Y mi psicoanalista, aún tendido en el diván, se llevó las manos a la calva mientras sollozaba.
Olvidé decir que mi psicoanalista es calvo.
(Soledad ríe sin poder evitarlo. Pero pronto comprende que es, ay, un error.)
Ay, un error.
La risa se ahoga en su garganta, como si un par de manos la estrangularan.
Todos la miran. La señora del peinado extraño ha vuelto la cabeza hacia ella.
—¿De
qué
te has reído exactamente? —quiere saber el hombre del alzacuello.
—Me… Me ha parecido un cuento gracioso. —De repente se irrita: ¿por qué no puede reírse si le apetece hacerlo?—. Dobbin y Gertrudis, tan calvos y… al final, ese psicólogo calvo… —Vuelve a reír para mostrar que es una diversión inocente, pero ellos observan su risa como una pieza expuesta en un museo.

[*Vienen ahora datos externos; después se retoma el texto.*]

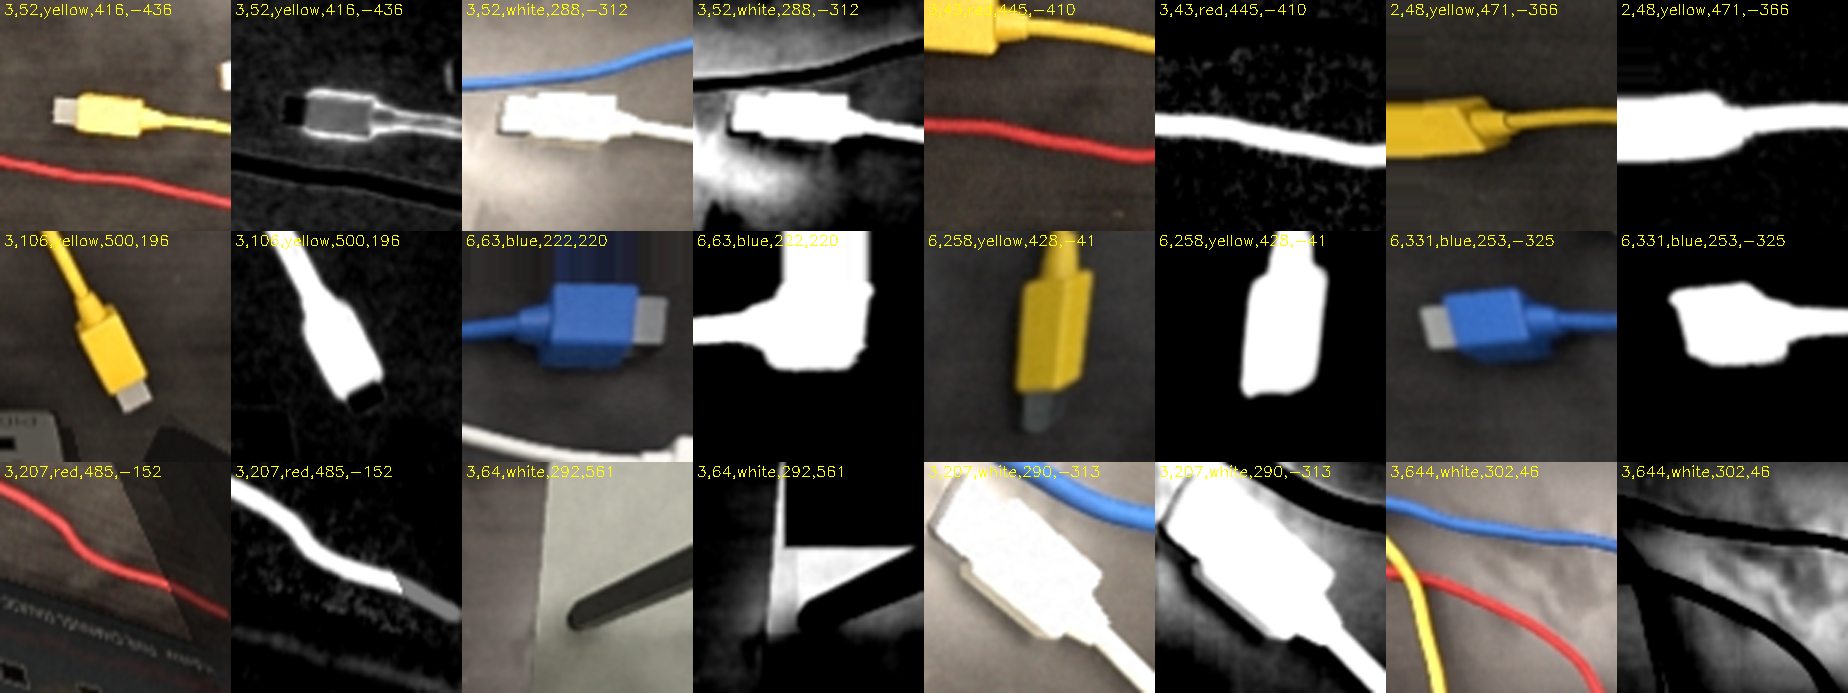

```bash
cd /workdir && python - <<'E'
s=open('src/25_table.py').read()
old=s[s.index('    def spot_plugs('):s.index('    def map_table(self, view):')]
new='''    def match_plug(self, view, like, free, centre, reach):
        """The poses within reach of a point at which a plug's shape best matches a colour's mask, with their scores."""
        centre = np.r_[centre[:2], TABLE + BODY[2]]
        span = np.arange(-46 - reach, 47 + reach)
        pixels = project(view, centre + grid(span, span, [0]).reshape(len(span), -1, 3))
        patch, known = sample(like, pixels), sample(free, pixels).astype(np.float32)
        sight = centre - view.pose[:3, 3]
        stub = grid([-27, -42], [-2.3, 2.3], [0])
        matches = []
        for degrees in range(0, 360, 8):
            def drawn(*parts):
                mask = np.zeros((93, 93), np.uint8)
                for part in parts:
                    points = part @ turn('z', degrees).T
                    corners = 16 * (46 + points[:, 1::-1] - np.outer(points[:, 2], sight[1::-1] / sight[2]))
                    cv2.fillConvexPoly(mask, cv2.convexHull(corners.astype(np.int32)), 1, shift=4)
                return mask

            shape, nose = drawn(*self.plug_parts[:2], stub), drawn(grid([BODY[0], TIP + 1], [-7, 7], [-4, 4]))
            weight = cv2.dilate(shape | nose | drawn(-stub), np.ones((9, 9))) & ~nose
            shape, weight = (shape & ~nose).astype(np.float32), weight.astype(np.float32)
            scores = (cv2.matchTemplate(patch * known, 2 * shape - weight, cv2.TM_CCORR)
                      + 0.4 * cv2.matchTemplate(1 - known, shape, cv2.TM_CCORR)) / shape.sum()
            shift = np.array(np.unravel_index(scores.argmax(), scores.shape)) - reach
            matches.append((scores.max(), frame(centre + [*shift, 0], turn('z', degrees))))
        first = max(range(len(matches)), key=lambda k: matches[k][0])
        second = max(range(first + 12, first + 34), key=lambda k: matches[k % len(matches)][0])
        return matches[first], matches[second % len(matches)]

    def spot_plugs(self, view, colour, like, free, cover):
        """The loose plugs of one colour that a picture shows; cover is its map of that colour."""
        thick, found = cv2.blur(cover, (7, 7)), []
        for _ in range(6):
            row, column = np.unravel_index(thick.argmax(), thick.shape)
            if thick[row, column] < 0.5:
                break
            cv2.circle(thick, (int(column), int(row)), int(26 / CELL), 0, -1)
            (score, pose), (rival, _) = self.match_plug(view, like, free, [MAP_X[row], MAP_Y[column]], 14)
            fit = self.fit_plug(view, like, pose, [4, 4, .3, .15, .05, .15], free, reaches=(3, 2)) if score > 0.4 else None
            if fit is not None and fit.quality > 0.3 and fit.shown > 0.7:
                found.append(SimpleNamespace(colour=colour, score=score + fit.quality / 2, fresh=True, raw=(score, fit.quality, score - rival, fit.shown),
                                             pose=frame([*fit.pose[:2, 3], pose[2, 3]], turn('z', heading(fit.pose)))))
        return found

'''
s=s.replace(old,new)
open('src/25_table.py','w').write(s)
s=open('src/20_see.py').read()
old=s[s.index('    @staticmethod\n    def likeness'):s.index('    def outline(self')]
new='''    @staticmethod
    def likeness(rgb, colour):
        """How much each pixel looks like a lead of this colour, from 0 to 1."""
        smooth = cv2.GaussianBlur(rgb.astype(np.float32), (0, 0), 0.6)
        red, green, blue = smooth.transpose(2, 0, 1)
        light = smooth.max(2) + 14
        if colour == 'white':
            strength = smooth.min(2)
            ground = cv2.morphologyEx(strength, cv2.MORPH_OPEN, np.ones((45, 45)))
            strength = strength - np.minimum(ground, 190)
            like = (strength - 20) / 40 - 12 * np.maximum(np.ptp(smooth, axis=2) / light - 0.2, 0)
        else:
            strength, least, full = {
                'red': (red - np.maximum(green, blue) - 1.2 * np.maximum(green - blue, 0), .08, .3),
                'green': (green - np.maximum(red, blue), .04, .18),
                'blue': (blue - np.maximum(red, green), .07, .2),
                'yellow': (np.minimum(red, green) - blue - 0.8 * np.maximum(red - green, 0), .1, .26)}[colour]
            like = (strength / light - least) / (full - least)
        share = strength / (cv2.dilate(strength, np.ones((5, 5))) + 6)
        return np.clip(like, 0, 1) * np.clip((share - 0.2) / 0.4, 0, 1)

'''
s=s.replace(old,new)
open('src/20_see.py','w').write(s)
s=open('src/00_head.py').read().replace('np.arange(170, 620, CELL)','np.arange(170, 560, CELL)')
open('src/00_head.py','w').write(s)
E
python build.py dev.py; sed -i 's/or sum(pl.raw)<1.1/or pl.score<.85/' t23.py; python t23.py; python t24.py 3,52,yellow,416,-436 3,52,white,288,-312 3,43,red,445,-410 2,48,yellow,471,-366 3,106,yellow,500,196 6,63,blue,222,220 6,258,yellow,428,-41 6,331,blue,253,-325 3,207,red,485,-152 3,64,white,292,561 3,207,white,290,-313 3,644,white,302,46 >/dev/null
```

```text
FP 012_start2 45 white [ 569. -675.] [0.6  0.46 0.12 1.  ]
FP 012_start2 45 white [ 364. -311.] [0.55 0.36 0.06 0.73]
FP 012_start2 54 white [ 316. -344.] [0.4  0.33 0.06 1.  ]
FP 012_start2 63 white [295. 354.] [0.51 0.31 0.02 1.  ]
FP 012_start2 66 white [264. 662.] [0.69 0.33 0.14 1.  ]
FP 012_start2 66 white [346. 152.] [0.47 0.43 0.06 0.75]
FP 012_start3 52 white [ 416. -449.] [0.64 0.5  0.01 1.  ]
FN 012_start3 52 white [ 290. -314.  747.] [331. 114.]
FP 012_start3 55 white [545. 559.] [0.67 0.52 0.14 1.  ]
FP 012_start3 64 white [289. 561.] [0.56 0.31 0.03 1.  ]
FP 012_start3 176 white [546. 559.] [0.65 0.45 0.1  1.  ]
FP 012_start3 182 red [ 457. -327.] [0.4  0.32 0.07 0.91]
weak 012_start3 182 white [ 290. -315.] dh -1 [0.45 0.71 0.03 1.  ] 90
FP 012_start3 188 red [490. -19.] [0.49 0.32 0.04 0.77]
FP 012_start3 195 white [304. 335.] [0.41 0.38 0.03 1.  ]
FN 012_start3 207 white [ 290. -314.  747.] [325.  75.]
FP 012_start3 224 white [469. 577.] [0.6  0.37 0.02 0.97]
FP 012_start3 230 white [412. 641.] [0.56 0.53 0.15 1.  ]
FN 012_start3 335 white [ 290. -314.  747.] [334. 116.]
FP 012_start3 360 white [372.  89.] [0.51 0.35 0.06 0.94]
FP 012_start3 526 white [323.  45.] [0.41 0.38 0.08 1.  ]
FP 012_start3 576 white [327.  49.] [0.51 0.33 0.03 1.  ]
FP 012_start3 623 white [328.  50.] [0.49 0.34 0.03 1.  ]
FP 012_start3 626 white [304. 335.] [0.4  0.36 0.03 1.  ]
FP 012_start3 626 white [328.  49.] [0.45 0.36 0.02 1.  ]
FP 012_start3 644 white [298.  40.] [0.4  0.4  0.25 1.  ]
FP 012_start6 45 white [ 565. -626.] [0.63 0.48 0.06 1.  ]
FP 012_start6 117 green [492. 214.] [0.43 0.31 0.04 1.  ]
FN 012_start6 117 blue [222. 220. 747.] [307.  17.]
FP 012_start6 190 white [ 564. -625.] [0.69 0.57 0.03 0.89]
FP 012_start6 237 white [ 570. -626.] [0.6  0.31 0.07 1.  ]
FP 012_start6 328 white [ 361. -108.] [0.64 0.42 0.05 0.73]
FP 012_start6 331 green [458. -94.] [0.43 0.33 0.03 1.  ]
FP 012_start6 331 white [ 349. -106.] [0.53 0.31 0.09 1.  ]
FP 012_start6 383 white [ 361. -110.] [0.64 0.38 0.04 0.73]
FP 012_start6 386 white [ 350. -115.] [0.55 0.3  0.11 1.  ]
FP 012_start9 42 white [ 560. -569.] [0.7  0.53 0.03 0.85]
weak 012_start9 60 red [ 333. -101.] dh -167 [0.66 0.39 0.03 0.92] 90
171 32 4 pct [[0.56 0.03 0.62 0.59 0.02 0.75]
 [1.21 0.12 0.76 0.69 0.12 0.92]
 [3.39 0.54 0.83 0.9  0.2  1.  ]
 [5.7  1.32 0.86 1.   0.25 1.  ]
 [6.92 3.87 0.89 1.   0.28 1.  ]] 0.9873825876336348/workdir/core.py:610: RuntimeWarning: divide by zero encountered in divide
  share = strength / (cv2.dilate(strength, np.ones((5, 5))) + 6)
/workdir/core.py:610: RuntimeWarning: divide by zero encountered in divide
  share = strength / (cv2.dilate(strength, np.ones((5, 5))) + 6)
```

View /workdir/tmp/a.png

—¿Te parecemos graciosos los calvos? —pregunta el del alzacuello en buen tono.
—No, yo…
—¡Si esta niña va a reírse de mis cuentos…! —corta el de la perilla indignado.
—No lo ha entendido, señor Formas —tercia la señora del raro peinado—. La niña no ha entendido su cuento.
—La letra, con sangre entra —sentencia el hombre con una mueca.
—¿Qué edad tienes? —pregunta la señora volviéndose hacia ella.
Soledad cruza con la dama una mirada titubeante. Desde luego, le inspira más confianza que el señor Formas, con sus amenazas y enfados, incluso más que el otro hombre a quien llaman «señor Obispo». Cree que pueden llegar a ser amigas.
—Doce años —dice.
—Es muy joven, señor Formas, muy joven.
—¿Y va usted a ser su mentora?
La señora ignora la pregunta del señor Formas y sigue concentrada en ella.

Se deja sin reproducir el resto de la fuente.